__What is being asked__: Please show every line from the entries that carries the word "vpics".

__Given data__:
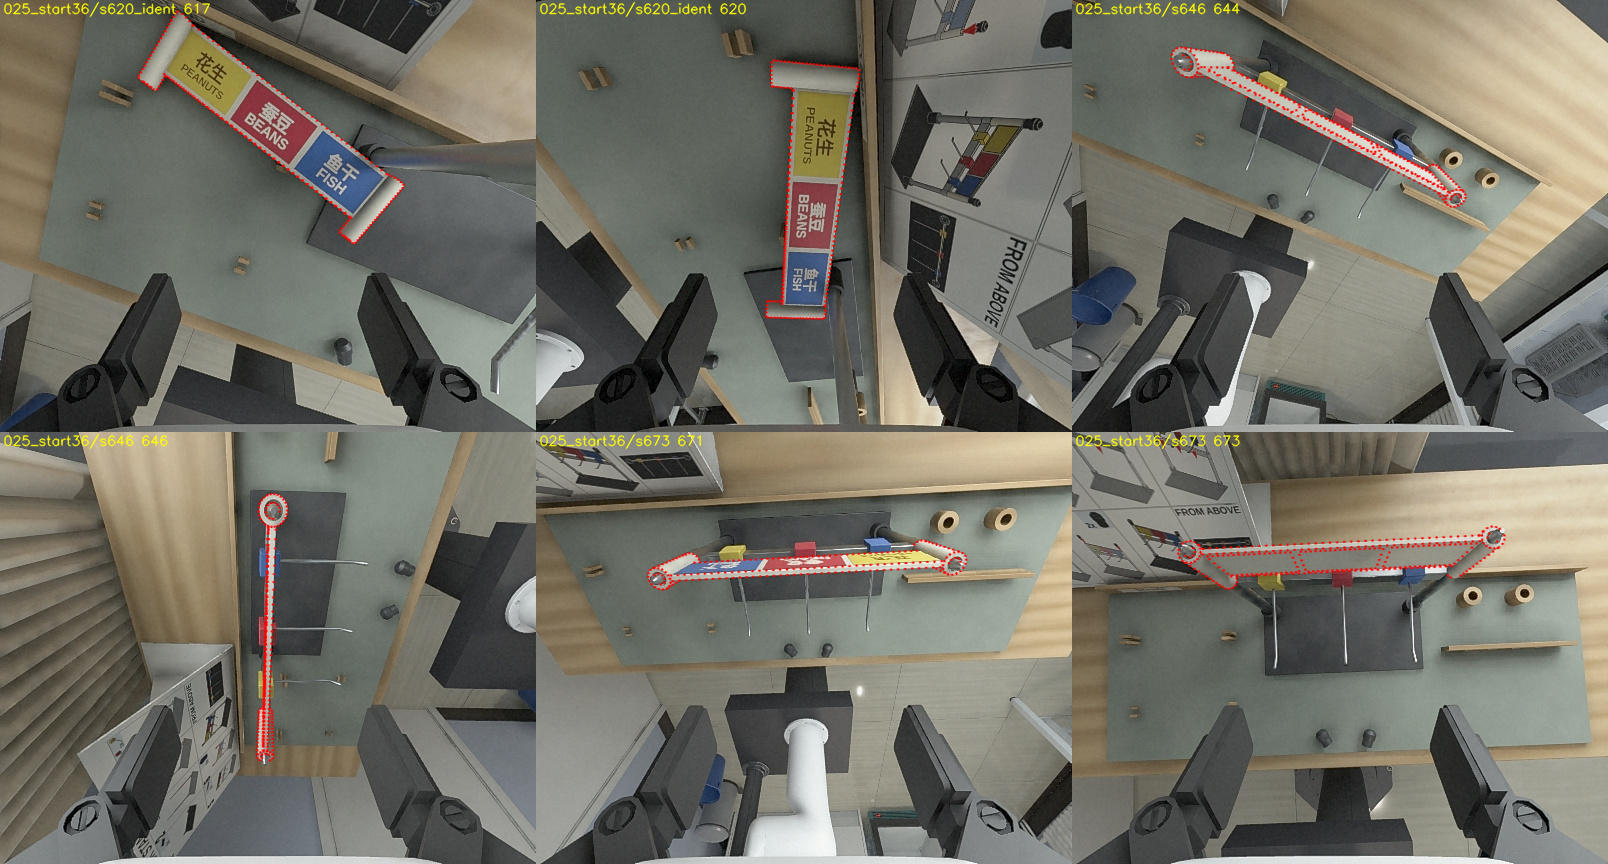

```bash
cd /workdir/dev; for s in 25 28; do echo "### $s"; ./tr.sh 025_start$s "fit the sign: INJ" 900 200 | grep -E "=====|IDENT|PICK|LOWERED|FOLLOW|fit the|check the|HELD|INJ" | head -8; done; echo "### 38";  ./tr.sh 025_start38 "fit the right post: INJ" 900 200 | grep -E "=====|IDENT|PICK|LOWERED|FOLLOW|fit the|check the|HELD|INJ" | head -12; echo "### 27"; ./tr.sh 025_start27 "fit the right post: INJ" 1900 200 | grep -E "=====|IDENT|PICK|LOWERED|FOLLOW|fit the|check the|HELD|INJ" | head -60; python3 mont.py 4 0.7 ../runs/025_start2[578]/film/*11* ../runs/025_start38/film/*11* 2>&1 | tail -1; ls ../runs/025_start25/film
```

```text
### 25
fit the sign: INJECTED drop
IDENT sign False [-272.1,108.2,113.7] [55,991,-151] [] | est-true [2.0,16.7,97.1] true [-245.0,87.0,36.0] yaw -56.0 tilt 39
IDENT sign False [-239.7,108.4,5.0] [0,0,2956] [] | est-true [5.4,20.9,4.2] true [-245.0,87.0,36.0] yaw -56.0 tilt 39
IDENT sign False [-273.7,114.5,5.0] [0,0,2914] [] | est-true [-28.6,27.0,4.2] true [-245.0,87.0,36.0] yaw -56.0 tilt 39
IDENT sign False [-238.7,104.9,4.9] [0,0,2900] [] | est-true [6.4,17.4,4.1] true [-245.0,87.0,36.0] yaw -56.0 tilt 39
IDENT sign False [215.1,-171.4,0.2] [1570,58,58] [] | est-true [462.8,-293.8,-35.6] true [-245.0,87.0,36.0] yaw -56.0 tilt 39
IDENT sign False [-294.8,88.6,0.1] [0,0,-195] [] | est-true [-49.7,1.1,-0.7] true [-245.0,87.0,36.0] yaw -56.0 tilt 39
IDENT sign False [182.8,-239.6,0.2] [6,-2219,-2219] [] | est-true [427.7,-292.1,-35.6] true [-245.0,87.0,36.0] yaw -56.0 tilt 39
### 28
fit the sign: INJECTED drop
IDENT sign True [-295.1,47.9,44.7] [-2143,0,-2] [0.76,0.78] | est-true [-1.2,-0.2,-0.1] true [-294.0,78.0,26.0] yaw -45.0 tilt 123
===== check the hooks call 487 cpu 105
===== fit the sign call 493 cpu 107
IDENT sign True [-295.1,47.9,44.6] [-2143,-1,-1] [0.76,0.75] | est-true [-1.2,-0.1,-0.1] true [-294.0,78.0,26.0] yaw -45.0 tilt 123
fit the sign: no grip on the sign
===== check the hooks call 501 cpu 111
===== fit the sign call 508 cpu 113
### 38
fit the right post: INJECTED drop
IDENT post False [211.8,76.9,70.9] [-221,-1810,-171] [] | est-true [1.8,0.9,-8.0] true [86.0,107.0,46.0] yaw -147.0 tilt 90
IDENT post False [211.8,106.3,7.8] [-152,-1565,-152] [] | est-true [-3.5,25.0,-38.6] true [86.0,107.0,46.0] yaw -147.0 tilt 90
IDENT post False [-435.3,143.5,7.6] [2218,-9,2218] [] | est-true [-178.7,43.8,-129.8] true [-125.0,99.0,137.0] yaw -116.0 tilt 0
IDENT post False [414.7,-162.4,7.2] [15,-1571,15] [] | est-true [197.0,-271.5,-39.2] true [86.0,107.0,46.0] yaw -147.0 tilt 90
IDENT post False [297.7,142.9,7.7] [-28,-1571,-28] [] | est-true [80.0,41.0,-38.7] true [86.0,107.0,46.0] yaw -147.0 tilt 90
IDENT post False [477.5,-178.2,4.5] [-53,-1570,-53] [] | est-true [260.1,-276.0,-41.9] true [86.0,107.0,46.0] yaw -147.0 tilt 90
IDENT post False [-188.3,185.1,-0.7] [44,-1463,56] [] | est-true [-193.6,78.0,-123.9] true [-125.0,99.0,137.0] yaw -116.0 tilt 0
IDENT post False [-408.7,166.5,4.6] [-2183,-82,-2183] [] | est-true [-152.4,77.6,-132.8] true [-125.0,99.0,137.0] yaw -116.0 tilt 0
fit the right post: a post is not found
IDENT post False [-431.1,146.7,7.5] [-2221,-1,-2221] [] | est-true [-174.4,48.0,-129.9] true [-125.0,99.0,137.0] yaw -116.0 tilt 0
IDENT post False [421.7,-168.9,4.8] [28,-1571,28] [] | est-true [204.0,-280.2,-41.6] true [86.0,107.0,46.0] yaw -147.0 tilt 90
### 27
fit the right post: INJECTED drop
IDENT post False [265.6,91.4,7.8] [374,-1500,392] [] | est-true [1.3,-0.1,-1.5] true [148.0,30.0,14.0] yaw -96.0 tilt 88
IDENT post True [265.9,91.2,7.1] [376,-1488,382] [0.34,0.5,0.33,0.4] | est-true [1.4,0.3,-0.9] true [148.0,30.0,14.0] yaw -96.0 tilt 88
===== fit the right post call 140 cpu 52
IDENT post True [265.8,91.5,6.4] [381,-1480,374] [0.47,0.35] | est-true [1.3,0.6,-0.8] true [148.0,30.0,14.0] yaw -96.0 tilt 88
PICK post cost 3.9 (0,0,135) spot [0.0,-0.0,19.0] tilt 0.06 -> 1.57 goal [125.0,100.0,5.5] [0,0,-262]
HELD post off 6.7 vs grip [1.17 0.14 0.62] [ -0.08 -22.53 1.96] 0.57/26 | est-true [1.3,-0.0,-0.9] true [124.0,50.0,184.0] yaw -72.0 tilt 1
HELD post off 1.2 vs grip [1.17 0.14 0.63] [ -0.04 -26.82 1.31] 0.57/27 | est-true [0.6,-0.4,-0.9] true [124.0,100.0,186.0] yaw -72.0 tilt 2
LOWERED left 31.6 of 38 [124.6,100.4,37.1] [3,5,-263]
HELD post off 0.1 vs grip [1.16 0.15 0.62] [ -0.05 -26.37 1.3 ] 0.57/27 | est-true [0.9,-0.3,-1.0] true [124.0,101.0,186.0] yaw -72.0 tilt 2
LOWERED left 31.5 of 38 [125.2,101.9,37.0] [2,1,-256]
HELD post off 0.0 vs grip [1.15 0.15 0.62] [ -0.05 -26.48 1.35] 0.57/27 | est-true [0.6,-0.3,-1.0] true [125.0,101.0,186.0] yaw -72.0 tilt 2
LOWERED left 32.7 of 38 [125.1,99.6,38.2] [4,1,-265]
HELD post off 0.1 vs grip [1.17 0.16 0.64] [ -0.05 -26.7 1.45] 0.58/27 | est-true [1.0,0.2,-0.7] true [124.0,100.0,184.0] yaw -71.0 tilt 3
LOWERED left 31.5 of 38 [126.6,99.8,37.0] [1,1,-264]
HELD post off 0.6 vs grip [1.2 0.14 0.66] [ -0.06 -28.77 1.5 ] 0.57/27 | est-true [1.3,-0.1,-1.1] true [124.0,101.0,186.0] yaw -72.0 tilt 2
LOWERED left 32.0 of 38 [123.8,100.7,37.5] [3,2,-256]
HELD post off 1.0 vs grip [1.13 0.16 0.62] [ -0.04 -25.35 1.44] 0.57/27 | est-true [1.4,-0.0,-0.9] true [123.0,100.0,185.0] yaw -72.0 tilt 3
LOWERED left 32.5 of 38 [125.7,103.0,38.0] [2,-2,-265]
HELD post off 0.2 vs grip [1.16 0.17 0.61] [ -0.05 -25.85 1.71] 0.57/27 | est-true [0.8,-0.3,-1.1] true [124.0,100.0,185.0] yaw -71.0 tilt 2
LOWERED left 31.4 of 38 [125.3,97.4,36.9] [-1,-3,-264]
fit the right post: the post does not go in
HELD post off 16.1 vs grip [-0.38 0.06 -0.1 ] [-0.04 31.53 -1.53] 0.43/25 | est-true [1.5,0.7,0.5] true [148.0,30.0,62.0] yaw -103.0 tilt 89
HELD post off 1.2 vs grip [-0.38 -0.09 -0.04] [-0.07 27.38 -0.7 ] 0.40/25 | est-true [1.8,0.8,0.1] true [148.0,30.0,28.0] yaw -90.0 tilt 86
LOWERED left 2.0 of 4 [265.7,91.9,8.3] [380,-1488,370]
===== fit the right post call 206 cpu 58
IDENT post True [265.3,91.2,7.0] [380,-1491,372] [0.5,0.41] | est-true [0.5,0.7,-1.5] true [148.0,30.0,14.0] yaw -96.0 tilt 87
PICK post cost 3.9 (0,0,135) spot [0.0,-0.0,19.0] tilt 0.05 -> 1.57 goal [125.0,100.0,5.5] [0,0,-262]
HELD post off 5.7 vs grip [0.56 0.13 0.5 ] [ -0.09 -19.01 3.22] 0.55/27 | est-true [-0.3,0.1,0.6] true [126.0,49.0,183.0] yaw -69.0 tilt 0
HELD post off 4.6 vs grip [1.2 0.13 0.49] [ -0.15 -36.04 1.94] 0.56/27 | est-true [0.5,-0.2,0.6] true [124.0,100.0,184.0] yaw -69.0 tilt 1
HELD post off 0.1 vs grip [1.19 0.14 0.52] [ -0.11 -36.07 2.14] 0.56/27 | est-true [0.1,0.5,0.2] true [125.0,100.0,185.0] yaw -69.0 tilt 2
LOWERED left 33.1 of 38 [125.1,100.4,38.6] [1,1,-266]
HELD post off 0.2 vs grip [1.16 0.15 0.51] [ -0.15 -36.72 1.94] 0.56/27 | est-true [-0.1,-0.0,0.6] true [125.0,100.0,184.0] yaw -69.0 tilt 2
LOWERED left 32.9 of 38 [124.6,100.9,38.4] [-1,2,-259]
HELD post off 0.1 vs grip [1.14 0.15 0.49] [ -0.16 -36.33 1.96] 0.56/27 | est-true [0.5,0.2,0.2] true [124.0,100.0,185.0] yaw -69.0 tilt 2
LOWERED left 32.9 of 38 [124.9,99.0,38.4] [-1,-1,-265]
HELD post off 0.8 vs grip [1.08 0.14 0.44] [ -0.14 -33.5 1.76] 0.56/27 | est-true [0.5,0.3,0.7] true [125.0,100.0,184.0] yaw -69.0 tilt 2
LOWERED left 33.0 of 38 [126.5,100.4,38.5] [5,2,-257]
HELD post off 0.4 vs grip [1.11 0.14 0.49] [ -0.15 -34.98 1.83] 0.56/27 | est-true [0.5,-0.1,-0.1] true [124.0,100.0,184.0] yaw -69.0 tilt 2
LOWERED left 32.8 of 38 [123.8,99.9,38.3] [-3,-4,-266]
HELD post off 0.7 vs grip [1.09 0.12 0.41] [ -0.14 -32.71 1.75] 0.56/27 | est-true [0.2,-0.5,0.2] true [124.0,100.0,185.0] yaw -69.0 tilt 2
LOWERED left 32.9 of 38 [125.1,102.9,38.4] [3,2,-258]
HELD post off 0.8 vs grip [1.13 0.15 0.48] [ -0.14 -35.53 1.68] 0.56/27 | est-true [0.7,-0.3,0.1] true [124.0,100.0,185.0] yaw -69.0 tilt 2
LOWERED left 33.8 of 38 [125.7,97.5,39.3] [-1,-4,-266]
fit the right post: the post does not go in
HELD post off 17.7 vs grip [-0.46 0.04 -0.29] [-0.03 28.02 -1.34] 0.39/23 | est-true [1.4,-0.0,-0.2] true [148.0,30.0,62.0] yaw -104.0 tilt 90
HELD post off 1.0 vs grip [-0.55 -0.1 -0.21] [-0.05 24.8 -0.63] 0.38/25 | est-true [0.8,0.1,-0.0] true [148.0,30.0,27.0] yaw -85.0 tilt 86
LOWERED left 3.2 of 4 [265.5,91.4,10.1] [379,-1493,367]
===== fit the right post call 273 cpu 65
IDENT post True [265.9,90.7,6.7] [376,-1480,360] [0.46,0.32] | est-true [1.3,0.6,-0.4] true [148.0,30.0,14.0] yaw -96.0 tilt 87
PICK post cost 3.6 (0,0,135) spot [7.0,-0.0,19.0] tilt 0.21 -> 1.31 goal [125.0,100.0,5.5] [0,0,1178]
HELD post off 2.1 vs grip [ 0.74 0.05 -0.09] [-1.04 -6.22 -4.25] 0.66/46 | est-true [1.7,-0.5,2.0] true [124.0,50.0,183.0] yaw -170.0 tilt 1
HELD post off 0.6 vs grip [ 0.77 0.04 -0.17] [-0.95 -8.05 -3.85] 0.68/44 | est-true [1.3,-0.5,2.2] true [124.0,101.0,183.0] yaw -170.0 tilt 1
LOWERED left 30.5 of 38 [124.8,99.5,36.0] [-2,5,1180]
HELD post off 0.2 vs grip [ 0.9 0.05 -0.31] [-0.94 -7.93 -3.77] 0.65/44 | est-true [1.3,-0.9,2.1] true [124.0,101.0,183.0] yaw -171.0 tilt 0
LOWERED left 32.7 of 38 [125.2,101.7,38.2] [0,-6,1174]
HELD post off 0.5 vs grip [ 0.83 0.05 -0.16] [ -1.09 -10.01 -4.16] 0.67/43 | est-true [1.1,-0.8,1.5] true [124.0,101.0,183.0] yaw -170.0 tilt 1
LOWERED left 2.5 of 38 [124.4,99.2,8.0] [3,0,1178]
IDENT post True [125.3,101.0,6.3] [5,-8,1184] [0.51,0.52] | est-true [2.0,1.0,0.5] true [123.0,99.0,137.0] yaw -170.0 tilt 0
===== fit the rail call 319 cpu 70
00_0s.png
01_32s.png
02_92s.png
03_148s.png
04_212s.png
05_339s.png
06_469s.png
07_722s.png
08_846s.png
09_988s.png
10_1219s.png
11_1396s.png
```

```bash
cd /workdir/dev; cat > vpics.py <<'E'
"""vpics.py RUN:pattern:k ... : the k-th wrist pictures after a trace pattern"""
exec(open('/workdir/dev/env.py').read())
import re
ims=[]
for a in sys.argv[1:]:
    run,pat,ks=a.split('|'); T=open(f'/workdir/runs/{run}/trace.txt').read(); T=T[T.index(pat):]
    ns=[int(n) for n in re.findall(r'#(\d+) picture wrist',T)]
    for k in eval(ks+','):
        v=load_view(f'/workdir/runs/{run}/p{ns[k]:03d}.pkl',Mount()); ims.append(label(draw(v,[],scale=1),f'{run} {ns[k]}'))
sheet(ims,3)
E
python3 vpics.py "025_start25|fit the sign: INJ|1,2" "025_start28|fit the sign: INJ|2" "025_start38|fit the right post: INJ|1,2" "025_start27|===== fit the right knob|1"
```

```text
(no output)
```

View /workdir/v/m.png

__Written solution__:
cd /workdir/dev; cat > vpics.py <<'E'
"""vpics.py RUN:pattern:k ... : the k-th wrist pictures after a trace pattern"""
python3 vpics.py "025_start25|fit the sign: INJ|1,2" "025_start28|fit the sign: INJ|2" "025_start38|fit the right post: INJ|1,2" "025_start27|===== fit the right knob|1"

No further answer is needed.